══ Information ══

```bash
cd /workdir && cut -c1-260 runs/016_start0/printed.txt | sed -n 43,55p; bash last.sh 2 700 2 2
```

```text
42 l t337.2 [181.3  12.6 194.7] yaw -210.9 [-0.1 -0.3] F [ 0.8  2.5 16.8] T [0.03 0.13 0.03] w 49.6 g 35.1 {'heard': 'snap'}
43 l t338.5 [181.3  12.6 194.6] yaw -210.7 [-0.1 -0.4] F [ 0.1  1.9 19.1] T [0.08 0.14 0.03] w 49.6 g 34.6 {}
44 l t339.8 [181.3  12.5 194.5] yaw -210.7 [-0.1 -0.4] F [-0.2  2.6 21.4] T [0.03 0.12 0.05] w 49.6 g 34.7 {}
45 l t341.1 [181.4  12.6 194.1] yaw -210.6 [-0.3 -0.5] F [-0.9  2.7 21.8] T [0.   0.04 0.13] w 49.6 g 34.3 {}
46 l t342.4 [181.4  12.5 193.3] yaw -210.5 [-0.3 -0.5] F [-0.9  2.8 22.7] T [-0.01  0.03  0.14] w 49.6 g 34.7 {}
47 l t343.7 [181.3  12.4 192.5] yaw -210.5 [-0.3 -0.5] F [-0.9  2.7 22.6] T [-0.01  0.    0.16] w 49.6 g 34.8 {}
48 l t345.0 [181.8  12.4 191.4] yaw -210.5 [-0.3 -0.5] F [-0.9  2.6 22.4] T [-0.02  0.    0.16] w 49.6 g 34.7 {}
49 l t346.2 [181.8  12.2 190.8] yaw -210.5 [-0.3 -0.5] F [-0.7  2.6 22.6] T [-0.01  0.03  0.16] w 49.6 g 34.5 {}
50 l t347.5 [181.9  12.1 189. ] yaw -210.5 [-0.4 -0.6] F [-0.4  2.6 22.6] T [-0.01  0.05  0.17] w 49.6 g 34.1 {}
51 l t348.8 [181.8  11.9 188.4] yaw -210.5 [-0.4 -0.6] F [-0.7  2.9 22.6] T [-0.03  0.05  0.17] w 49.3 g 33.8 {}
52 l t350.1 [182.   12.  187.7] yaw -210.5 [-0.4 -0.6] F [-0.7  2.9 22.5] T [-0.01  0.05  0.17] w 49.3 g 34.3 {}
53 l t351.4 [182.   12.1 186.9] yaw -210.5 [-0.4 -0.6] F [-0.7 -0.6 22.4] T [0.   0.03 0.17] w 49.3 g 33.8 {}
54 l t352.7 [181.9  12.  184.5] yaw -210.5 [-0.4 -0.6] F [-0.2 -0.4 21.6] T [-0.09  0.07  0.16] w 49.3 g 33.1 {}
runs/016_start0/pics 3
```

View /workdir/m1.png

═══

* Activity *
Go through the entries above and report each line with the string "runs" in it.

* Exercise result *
cd /workdir && cut -c1-260 runs/016_start0/printed.txt | sed -n 43,55p; bash last.sh 2 700 2 2
runs/016_start0/pics 3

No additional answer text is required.